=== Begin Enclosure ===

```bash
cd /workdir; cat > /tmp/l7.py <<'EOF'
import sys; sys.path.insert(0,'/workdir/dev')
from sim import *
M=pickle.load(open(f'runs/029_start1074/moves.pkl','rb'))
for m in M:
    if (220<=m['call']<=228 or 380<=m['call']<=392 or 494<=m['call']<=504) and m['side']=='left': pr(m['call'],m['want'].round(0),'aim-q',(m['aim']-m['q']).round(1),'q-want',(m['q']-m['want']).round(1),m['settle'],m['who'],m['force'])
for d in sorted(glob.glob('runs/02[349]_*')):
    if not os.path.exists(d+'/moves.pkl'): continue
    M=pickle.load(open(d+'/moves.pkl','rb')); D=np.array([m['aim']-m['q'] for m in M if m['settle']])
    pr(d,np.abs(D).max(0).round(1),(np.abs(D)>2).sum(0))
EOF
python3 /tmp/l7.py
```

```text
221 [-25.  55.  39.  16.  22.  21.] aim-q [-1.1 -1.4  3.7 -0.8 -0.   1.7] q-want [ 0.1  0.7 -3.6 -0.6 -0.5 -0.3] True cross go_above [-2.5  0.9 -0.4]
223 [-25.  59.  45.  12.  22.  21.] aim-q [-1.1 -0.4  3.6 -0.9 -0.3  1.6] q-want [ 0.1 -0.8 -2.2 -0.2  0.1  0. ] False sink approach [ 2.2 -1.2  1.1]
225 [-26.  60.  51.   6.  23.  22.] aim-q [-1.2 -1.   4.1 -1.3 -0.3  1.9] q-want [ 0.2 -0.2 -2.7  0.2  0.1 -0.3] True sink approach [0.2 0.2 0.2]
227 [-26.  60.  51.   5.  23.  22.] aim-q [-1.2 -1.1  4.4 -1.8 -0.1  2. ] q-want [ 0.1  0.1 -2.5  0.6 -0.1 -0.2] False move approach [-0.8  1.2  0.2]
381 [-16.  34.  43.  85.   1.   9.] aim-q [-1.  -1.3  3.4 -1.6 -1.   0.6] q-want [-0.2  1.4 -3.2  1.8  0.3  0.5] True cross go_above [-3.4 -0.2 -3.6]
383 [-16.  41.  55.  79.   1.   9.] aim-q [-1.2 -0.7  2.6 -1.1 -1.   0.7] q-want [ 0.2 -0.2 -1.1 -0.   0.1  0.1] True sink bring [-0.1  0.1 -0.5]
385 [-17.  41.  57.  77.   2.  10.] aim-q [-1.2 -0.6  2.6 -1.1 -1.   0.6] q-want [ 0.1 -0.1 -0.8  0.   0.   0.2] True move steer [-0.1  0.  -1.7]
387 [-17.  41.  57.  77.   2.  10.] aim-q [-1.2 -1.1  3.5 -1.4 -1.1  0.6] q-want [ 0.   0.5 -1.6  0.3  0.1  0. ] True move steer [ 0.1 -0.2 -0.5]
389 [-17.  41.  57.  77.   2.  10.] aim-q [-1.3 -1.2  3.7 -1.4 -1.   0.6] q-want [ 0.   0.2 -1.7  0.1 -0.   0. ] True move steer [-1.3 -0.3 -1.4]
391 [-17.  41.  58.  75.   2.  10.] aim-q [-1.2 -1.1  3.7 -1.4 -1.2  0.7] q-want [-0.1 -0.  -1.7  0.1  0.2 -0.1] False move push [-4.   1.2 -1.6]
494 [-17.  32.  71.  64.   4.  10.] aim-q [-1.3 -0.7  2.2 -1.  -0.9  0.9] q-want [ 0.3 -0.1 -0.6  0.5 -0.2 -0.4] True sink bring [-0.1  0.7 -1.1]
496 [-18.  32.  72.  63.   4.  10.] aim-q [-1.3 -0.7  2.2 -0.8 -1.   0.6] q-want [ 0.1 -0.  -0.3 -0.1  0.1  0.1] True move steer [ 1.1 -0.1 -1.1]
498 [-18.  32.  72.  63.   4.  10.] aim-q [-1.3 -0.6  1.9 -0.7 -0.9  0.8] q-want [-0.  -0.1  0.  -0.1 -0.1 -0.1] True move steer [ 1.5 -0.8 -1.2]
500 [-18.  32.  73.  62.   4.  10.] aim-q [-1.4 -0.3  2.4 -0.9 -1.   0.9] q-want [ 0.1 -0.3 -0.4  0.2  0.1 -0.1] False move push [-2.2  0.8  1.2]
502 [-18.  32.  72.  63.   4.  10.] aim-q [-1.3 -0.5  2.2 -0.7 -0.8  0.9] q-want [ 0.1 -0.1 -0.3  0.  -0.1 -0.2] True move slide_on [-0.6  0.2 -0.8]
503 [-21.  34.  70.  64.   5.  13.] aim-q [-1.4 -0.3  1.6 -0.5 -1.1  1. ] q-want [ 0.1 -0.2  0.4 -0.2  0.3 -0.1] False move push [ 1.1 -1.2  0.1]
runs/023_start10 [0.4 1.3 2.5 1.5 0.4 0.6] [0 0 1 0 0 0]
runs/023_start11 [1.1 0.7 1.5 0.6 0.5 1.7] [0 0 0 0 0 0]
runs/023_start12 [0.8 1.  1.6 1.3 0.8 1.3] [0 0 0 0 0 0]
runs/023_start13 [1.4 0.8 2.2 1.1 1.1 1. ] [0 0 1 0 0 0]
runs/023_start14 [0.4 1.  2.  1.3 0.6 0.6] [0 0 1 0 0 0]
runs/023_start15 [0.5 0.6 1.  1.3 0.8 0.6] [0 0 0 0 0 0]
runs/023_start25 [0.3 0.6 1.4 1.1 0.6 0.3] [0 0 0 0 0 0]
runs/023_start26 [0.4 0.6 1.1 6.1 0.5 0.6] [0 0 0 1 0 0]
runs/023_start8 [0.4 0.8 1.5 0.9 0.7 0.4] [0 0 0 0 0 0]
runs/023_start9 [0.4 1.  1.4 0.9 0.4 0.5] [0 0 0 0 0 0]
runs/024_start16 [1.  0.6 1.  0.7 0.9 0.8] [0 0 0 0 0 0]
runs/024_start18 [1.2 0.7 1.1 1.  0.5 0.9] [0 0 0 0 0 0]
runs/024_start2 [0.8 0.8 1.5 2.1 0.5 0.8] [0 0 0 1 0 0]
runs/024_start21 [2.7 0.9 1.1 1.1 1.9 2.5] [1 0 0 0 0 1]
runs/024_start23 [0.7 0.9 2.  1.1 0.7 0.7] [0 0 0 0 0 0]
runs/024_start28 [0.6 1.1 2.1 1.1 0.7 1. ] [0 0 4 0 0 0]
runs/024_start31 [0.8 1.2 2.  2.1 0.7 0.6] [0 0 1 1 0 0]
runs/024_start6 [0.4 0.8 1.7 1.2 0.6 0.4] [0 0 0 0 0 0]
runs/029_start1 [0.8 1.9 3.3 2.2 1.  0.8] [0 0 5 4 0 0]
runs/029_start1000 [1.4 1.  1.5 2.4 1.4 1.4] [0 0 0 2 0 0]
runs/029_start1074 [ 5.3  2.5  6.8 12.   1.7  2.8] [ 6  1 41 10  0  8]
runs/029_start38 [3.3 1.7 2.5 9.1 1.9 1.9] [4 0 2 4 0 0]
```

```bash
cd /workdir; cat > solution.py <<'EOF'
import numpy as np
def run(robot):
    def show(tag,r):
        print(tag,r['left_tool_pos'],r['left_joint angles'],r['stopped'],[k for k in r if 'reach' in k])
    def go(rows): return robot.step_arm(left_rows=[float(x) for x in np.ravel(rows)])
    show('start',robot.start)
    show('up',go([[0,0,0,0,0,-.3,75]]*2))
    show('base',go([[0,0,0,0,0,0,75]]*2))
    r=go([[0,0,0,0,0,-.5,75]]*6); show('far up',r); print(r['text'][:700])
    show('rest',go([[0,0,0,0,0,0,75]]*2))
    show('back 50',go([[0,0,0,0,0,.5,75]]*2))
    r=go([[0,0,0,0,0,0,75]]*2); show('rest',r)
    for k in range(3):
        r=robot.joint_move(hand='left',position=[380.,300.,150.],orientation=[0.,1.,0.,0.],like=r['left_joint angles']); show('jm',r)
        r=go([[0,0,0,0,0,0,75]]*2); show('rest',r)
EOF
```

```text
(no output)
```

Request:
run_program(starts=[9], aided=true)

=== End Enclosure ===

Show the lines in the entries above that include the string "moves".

M=pickle.load(open(f'runs/029_start1074/moves.pkl','rb'))
    if not os.path.exists(d+'/moves.pkl'): continue
    M=pickle.load(open(d+'/moves.pkl','rb')); D=np.array([m['aim']-m['q'] for m in M if m['settle']])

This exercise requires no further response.